# How to normalize data without knowing the min and max values?

I have a Lending club dataset from Kaggle; it contains many different columns: there are for example dummy variables, years, amount of the loan...ect I want to normalize the data in the training and test set but I have to use the Min and Max of the train set to prevent data leakage from the test set. My question is: if there is, in the test set or even when I try to predict new data point, a value that is greater that the Max value or lower than the Min value and I normalize it using the same values from the train set, is it correct? can I the model process this value normally?

this is the code that I use to normalize

    from  sklearn.preprocessing import MinMaxScaler

scaler = MinMaxScaler()
X_train = scaler.fit_transform(X_train)



The minimum and maximum values are just known limits that are parts of the formula that reshapes the distribution of the data, so if a value is bigger than the previously known value the resulting feature scaling (Normalization) will be still appropriate.
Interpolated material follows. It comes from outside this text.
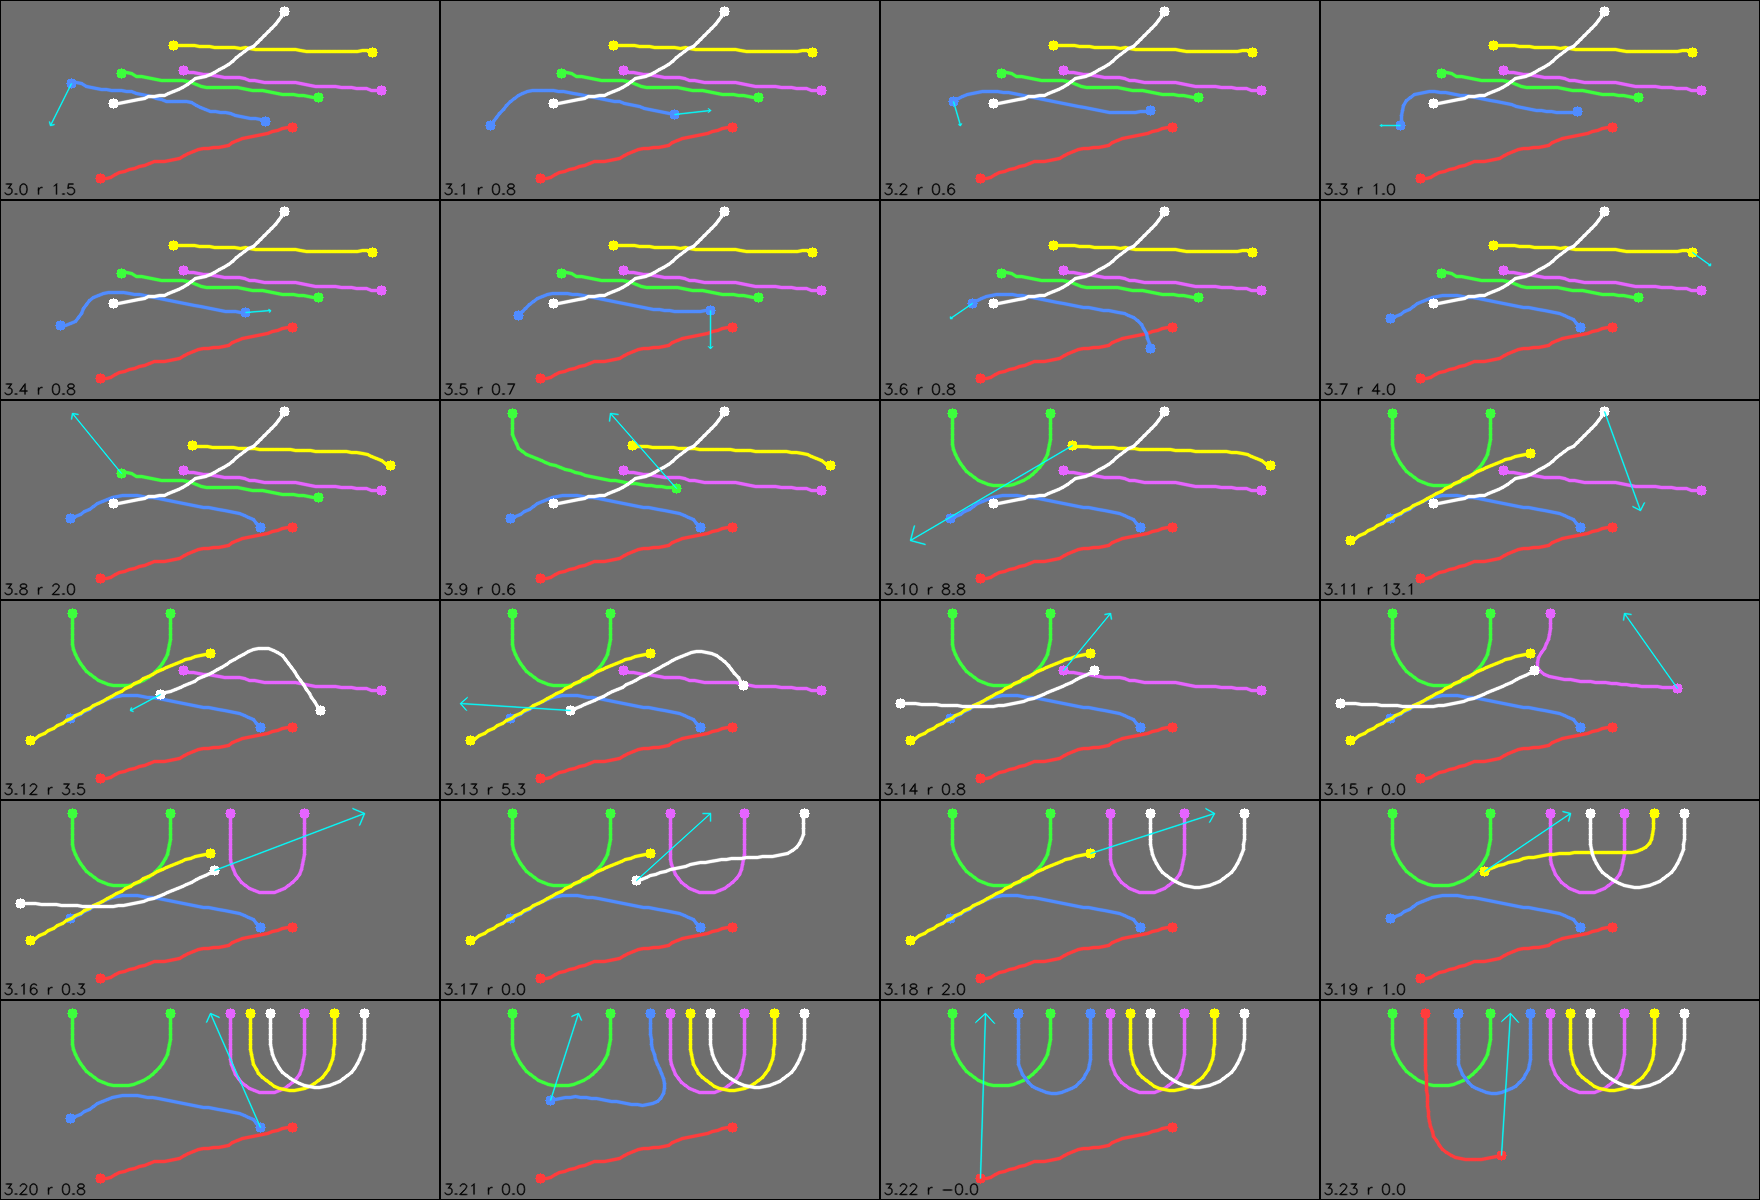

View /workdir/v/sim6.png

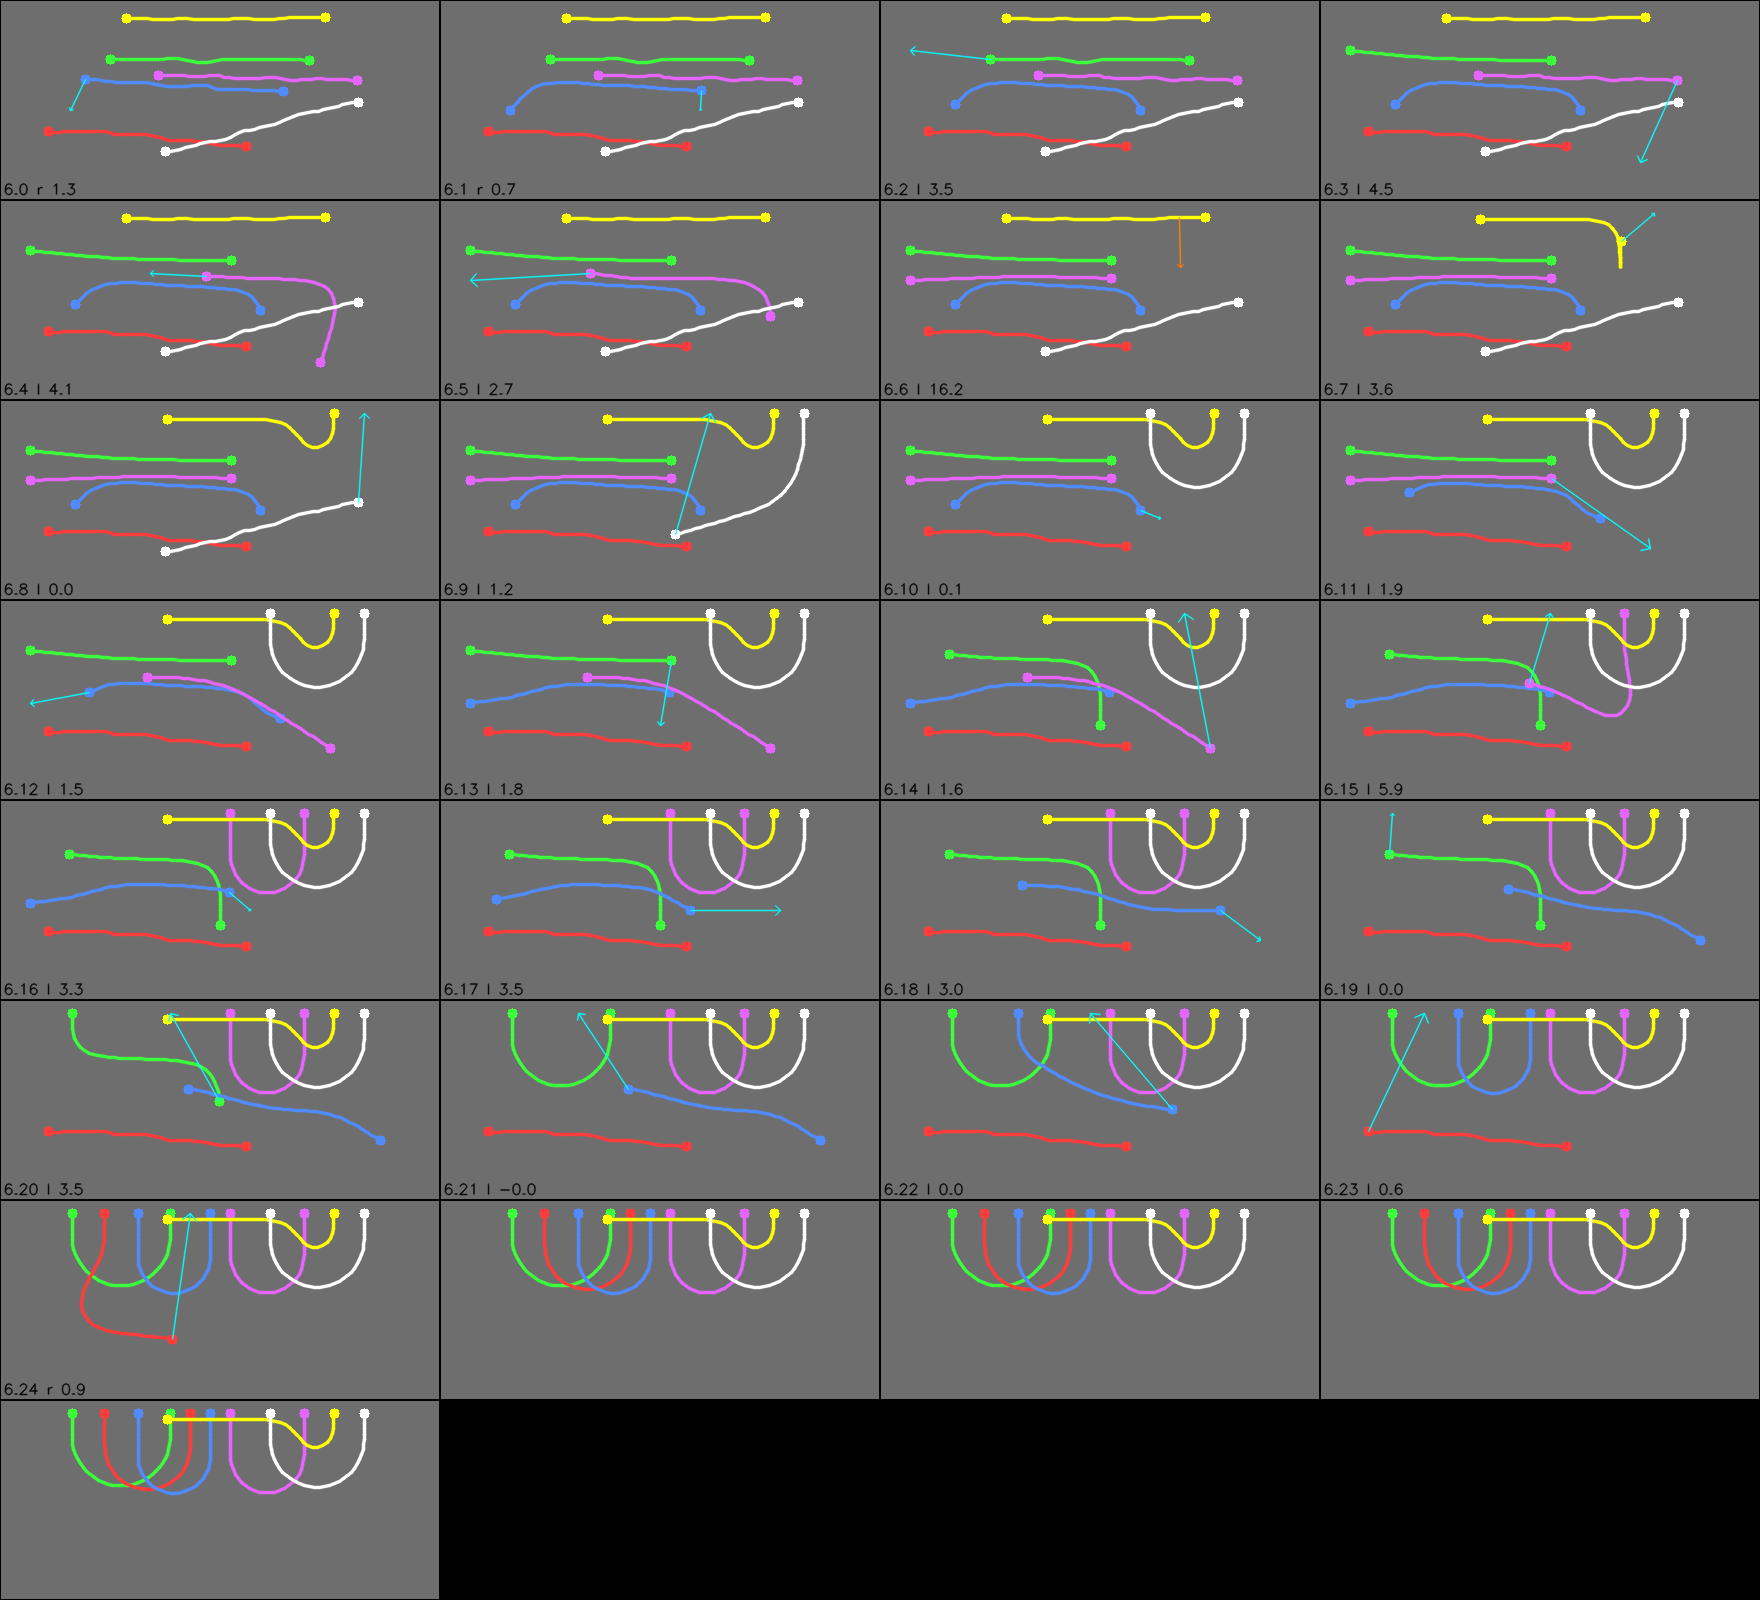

An alternative is z-scores if you don't feel like using minimum and maximum values.

x'= (x-x̄) / σ Where x is the original feature vector, x̄ is the average of the vector x is the mean of that feature vector and σ is its standard deviation.

• But I know that there is a difference between applying z-score and applying MinMaxScaler? – Ghassen Ben Hamida Mar 26 '20 at 11:55
• Yes, there are always differences in standardization methods and results will vary depending on the combination of standardization and ML algorithm and the data characteristics and size. Some ML algorithms will be able to process the data in its raw form while others won't. BoxCox will have slightly different results than min-max normalization and so on. – wacax Apr 2 '20 at 16:49

In Machine Learning, you are making the assumption that the training and test sets follow the same distribution. If this assumption does not stand, then your model won't be able to generalize properly.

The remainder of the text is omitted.